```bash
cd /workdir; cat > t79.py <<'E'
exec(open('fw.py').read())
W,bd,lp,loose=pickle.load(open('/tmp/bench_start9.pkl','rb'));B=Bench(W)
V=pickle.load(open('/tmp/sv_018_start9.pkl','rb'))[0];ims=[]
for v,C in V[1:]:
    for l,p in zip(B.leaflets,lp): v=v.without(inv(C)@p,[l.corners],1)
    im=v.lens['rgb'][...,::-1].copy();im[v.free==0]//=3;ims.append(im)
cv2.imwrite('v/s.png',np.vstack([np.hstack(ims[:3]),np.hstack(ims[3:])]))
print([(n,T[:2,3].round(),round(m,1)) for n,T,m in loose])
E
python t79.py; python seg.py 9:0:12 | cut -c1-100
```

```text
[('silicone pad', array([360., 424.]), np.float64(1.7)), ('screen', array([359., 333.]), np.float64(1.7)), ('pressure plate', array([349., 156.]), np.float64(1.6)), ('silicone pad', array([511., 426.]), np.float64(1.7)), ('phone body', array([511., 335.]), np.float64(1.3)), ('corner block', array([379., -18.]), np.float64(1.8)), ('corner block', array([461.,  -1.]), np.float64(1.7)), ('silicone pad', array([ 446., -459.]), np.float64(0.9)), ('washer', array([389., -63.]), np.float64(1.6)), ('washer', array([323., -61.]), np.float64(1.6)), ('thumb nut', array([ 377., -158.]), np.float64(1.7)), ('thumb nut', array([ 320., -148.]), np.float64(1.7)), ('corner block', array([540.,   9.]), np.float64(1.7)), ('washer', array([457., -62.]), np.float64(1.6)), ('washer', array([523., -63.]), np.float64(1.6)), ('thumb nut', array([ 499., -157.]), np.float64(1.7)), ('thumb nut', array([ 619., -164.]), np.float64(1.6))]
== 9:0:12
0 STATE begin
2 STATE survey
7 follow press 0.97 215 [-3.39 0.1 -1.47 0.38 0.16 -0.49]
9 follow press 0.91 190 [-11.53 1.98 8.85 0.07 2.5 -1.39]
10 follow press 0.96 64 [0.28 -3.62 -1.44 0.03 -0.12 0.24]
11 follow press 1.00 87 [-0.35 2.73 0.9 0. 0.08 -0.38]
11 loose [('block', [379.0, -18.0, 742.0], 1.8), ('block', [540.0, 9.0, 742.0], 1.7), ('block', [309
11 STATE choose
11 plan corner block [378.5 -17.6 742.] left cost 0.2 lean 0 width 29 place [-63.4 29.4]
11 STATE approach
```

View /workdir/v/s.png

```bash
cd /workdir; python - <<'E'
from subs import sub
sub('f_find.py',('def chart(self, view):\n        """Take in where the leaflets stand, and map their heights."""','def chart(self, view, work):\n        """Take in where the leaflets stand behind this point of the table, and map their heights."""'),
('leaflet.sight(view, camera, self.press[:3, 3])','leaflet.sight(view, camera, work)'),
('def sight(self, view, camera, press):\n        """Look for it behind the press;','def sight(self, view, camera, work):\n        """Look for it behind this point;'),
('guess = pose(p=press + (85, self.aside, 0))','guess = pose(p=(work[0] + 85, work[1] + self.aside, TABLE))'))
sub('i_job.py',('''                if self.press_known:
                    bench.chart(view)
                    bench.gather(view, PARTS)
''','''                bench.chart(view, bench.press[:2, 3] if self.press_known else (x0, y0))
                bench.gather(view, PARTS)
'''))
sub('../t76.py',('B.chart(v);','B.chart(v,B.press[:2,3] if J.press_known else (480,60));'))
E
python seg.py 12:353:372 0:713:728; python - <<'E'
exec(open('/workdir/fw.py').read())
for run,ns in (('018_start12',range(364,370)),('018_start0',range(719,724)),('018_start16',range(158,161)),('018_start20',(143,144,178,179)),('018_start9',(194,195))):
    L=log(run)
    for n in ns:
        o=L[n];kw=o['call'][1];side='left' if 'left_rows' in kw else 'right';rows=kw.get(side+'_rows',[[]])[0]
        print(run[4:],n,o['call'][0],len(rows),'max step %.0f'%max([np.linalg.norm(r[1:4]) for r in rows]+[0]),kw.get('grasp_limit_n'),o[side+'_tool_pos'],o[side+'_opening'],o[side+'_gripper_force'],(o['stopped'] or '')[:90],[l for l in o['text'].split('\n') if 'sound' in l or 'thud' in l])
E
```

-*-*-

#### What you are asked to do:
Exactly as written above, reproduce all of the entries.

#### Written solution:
```bash
cd /workdir; cat > t79.py <<'E'
exec(open('fw.py').read())
W,bd,lp,loose=pickle.load(open('/tmp/bench_start9.pkl','rb'));B=Bench(W)
V=pickle.load(open('/tmp/sv_018_start9.pkl','rb'))[0];ims=[]
for v,C in V[1:]:
    for l,p in zip(B.leaflets,lp): v=v.without(inv(C)@p,[l.corners],1)
    im=v.lens['rgb'][...,::-1].copy();im[v.free==0]//=3;ims.append(im)
cv2.imwrite('v/s.png',np.vstack([np.hstack(ims[:3]),np.hstack(ims[3:])]))
print([(n,T[:2,3].round(),round(m,1)) for n,T,m in loose])
E
python t79.py; python seg.py 9:0:12 | cut -c1-100
```

```text
[('silicone pad', array([360., 424.]), np.float64(1.7)), ('screen', array([359., 333.]), np.float64(1.7)), ('pressure plate', array([349., 156.]), np.float64(1.6)), ('silicone pad', array([511., 426.]), np.float64(1.7)), ('phone body', array([511., 335.]), np.float64(1.3)), ('corner block', array([379., -18.]), np.float64(1.8)), ('corner block', array([461.,  -1.]), np.float64(1.7)), ('silicone pad', array([ 446., -459.]), np.float64(0.9)), ('washer', array([389., -63.]), np.float64(1.6)), ('washer', array([323., -61.]), np.float64(1.6)), ('thumb nut', array([ 377., -158.]), np.float64(1.7)), ('thumb nut', array([ 320., -148.]), np.float64(1.7)), ('corner block', array([540.,   9.]), np.float64(1.7)), ('washer', array([457., -62.]), np.float64(1.6)), ('washer', array([523., -63.]), np.float64(1.6)), ('thumb nut', array([ 499., -157.]), np.float64(1.7)), ('thumb nut', array([ 619., -164.]), np.float64(1.6))]
== 9:0:12
0 STATE begin
2 STATE survey
7 follow press 0.97 215 [-3.39 0.1 -1.47 0.38 0.16 -0.49]
9 follow press 0.91 190 [-11.53 1.98 8.85 0.07 2.5 -1.39]
10 follow press 0.96 64 [0.28 -3.62 -1.44 0.03 -0.12 0.24]
11 follow press 1.00 87 [-0.35 2.73 0.9 0. 0.08 -0.38]
11 loose [('block', [379.0, -18.0, 742.0], 1.8), ('block', [540.0, 9.0, 742.0], 1.7), ('block', [309
11 STATE choose
11 plan corner block [378.5 -17.6 742.] left cost 0.2 lean 0 width 29 place [-63.4 29.4]
11 STATE approach
```

View /workdir/v/s.png

```bash
cd /workdir; python - <<'E'
from subs import sub
sub('f_find.py',('def chart(self, view):\n        """Take in where the leaflets stand, and map their heights."""','def chart(self, view, work):\n        """Take in where the leaflets stand behind this point of the table, and map their heights."""'),
('leaflet.sight(view, camera, self.press[:3, 3])','leaflet.sight(view, camera, work)'),
('def sight(self, view, camera, press):\n        """Look for it behind the press;','def sight(self, view, camera, work):\n        """Look for it behind this point;'),
('guess = pose(p=press + (85, self.aside, 0))','guess = pose(p=(work[0] + 85, work[1] + self.aside, TABLE))'))
sub('i_job.py',('''                if self.press_known:
                    bench.chart(view)
                    bench.gather(view, PARTS)
''','''                bench.chart(view, bench.press[:2, 3] if self.press_known else (x0, y0))
                bench.gather(view, PARTS)
'''))
sub('../t76.py',('B.chart(v);','B.chart(v,B.press[:2,3] if J.press_known else (480,60));'))
E
python seg.py 12:353:372 0:713:728; python - <<'E'
exec(open('/workdir/fw.py').read())
for run,ns in (('018_start12',range(364,370)),('018_start0',range(719,724)),('018_start16',range(158,161)),('018_start20',(143,144,178,179)),('018_start9',(194,195))):
    L=log(run)
    for n in ns:
        o=L[n];kw=o['call'][1];side='left' if 'left_rows' in kw else 'right';rows=kw.get(side+'_rows',[[]])[0]
        print(run[4:],n,o['call'][0],len(rows),'max step %.0f'%max([np.linalg.norm(r[1:4]) for r in rows]+[0]),kw.get('grasp_limit_n'),o[side+'_tool_pos'],o[side+'_opening'],o[side+'_gripper_force'],(o['stopped'] or '')[:90],[l for l in o['text'].split('\n') if 'sound' in l or 'thud' in l])
E
```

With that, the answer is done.